“With friends like these…” Is Syria seeing a spill over from Iraq?
On 24 April 2012, Abdel-Ghani Jawhar, head of Fatah-al-Islam, Lebanon’s most wanted militant Islamist terrorist, was reportedly killed assisting the Syrian rebels in Qusayr, close to the embattled city of Homs. Jawhar allegedly detonated himself accidentally whilst preparing an explosive device for the rebel groups to be used against the Syrian Army, raising questions about who is training the rebels in their armed struggle. Authorities believed Jawhar arrived in Qusayr in mid April, along with a group of 30 Lebanese fighters who called themselves mujahedeen seeking to help fellow Muslims under attack by the Syrian regime. Jawhar, who was wanted by Lebanese authorities for masterminding multiple bomb attacks against U.N. security forces in Lebanon, was an expert bomb-maker and had been implicated in over 20 other unsolved cases.

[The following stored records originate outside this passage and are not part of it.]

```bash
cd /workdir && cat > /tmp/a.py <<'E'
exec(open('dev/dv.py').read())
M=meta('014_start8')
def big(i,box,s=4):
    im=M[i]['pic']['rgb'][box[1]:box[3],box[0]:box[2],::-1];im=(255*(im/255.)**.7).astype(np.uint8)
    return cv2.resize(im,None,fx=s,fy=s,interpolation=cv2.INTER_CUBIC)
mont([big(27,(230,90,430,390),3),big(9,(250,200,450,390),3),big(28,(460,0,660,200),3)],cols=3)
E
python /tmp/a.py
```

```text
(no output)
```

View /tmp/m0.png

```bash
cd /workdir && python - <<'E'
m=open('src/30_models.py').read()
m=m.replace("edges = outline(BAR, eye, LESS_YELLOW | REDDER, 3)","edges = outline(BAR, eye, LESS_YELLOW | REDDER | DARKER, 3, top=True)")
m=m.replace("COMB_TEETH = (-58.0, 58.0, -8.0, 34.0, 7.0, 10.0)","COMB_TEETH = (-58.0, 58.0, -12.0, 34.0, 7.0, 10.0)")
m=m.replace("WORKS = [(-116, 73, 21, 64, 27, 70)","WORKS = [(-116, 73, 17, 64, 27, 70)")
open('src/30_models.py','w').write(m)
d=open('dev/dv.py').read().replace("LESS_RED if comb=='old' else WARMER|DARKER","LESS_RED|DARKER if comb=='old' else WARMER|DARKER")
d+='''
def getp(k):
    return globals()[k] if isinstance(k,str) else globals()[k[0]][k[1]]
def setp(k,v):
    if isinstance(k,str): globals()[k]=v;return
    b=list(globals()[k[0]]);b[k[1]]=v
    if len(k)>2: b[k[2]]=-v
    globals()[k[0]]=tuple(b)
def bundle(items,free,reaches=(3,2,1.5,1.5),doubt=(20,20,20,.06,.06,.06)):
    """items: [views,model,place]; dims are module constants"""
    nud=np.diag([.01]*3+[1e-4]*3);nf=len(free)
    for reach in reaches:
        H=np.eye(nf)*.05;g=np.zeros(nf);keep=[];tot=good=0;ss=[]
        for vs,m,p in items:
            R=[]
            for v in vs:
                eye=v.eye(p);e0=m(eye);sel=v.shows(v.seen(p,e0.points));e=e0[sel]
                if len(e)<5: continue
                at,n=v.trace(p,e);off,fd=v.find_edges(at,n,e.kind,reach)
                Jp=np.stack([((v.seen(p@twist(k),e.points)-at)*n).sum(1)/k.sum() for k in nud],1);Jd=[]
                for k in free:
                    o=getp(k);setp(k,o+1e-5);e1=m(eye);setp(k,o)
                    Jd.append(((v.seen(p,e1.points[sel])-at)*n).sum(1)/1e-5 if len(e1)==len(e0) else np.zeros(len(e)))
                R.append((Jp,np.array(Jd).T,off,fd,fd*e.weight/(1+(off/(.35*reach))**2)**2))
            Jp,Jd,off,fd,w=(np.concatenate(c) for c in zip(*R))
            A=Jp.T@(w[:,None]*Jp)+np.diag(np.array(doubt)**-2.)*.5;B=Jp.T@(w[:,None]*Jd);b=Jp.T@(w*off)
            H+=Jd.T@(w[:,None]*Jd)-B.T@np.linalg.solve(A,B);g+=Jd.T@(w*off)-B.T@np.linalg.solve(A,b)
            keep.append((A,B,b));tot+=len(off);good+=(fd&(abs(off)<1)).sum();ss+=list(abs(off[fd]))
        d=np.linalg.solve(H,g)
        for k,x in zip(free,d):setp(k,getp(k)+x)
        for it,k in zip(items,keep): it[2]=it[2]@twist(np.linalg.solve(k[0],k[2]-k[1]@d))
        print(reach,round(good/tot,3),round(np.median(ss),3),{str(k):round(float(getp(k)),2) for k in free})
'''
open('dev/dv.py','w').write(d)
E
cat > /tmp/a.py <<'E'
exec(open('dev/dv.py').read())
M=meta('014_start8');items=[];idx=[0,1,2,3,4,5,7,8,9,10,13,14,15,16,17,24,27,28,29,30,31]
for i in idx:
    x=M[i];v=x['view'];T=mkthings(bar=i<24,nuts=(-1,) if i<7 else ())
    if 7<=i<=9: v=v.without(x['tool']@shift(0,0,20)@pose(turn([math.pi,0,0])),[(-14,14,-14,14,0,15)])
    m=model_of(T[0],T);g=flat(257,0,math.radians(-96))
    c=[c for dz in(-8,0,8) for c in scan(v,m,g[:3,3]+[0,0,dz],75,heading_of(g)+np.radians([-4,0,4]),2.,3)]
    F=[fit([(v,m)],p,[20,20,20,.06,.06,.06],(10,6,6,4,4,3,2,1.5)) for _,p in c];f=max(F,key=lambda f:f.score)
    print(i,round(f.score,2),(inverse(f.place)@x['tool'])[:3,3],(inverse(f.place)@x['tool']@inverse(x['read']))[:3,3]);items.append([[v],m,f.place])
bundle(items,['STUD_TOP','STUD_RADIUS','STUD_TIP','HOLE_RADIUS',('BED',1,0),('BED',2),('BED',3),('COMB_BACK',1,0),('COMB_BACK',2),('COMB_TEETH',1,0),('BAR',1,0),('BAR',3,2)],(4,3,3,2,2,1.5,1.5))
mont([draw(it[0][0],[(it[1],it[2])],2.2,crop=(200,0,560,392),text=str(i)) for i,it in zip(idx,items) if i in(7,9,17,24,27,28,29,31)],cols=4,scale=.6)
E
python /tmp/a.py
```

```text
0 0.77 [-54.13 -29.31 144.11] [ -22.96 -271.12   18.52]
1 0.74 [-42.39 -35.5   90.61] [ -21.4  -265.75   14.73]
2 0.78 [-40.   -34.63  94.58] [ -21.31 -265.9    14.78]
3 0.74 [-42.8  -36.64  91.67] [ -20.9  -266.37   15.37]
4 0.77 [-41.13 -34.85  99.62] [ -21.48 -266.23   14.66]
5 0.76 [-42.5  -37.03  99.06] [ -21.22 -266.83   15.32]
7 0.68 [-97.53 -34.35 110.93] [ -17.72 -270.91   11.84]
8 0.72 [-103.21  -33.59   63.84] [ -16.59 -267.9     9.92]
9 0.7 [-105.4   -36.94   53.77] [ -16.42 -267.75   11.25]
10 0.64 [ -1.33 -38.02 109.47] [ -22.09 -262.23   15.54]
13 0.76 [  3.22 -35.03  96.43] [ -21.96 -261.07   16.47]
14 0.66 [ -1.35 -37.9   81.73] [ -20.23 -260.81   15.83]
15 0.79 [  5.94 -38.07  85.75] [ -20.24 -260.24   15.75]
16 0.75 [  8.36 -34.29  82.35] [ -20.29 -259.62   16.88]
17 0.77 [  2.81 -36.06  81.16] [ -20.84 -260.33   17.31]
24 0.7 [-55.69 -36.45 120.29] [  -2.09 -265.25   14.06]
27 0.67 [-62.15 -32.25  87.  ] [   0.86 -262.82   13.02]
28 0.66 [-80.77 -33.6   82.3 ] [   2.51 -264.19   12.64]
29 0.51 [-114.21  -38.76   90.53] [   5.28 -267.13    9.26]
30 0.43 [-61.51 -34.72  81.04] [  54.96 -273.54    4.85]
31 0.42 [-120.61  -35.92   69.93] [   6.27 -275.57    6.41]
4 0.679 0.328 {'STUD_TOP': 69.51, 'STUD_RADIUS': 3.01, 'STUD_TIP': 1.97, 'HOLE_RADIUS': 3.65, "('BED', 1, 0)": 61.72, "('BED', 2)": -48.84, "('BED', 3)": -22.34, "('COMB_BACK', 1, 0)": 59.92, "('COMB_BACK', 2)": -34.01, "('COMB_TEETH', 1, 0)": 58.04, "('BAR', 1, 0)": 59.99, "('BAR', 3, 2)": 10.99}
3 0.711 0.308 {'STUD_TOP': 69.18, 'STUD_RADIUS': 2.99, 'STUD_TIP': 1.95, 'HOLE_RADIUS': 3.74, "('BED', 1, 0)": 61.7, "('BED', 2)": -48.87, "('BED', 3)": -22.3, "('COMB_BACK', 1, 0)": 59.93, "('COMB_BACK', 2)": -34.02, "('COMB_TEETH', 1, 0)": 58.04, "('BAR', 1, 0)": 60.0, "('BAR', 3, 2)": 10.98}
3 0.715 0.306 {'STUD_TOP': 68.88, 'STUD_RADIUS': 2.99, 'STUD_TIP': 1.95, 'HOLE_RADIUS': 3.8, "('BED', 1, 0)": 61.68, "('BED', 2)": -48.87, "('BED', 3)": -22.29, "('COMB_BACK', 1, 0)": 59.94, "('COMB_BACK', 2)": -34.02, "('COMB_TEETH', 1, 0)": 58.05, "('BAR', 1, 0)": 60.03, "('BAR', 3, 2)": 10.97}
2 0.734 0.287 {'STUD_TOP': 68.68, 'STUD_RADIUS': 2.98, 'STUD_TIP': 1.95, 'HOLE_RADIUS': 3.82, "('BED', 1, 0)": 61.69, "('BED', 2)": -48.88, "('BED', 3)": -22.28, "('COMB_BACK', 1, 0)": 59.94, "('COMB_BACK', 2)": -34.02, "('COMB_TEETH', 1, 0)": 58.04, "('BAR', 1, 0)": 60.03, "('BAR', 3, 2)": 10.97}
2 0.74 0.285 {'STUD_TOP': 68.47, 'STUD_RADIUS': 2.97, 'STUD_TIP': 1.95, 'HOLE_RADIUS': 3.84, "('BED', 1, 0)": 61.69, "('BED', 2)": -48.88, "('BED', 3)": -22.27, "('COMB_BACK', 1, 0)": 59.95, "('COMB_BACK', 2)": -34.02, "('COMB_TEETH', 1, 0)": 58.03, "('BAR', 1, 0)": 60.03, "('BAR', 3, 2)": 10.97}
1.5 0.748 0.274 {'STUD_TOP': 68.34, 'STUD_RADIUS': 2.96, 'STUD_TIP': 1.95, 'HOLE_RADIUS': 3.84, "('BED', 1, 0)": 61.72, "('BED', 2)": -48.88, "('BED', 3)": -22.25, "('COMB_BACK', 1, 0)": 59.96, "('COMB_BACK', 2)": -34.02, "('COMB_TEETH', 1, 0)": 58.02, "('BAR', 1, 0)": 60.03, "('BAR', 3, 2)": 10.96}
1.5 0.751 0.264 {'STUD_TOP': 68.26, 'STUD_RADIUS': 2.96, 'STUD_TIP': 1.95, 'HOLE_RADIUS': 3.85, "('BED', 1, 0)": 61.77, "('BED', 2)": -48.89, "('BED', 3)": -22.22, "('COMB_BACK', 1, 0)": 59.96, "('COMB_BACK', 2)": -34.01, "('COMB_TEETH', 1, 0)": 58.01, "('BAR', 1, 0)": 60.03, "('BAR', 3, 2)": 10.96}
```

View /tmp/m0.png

Attacks against Syrian forces have become increasingly sophisticated in recent months. The al-Nusra Front to Protect the Levant, a previously unknown Syrian-based Sunni Islamist group founded in January 2011, have claimed responsibility for several suicide bombing attacks. It is unclear however if Jawhar had a direct influence on training the perpetrators of the attacks, but Syrian authorities are fearful that if the likes of militants like Jawhar are training the rebels, the attacks will become even more deadly.